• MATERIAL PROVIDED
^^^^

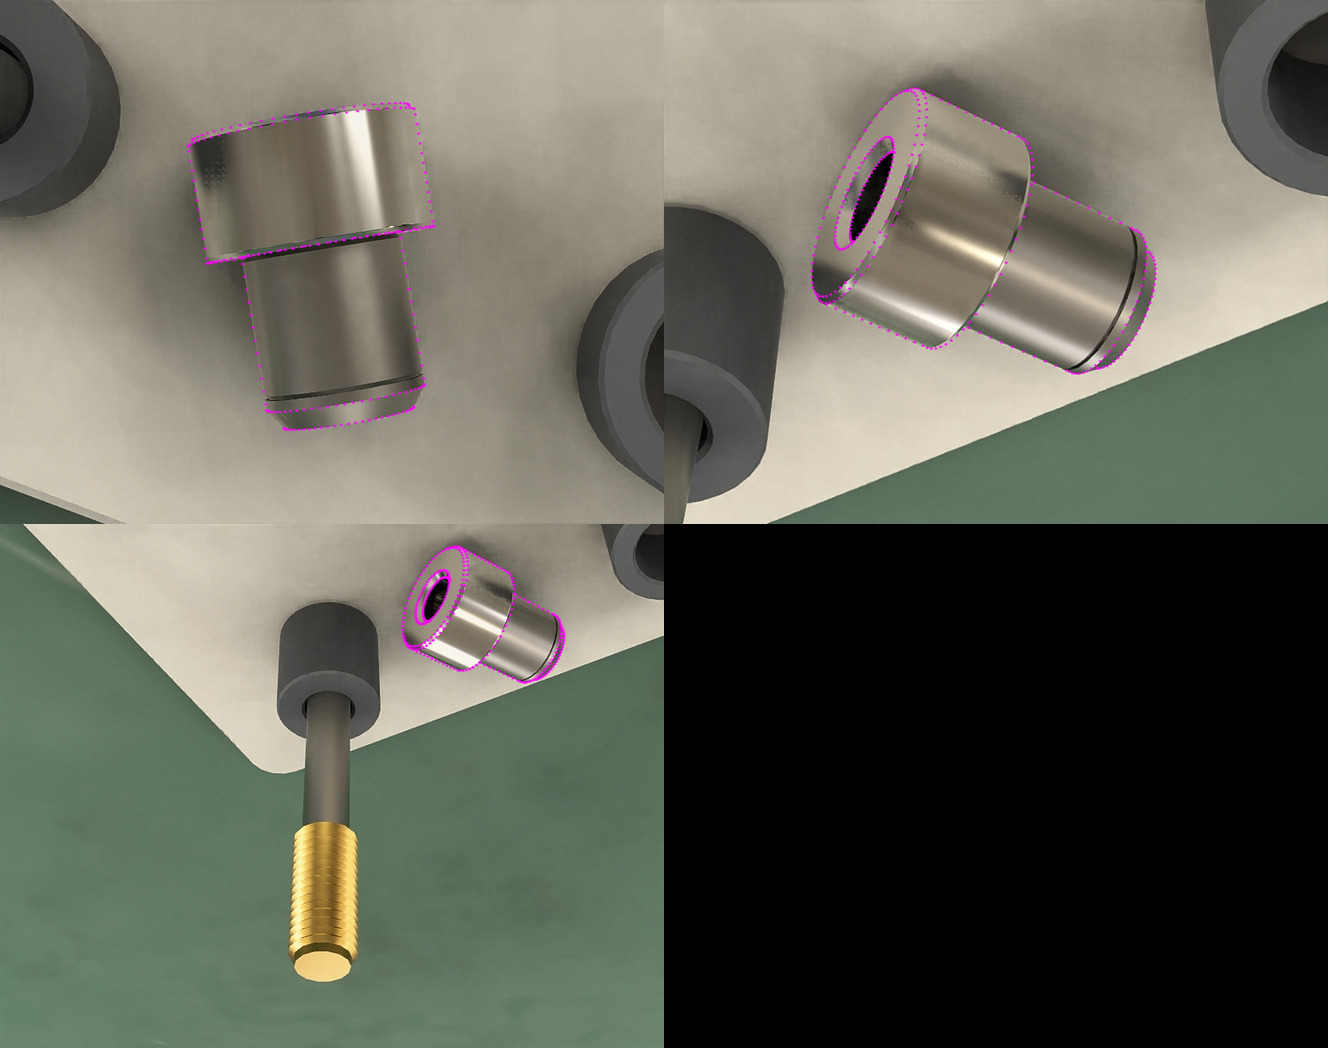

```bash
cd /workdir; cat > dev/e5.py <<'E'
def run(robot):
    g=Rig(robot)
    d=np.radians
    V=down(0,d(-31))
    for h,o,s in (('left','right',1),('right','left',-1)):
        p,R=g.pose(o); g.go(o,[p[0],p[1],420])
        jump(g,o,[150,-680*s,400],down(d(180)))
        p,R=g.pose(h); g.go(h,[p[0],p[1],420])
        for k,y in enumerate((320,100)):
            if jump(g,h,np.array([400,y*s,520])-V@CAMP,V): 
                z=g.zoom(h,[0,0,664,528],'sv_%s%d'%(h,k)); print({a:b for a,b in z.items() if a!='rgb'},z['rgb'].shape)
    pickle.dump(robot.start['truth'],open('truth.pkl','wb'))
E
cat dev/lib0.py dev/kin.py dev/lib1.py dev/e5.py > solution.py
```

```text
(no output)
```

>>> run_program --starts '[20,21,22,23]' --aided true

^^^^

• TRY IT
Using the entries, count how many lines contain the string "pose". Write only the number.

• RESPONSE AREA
2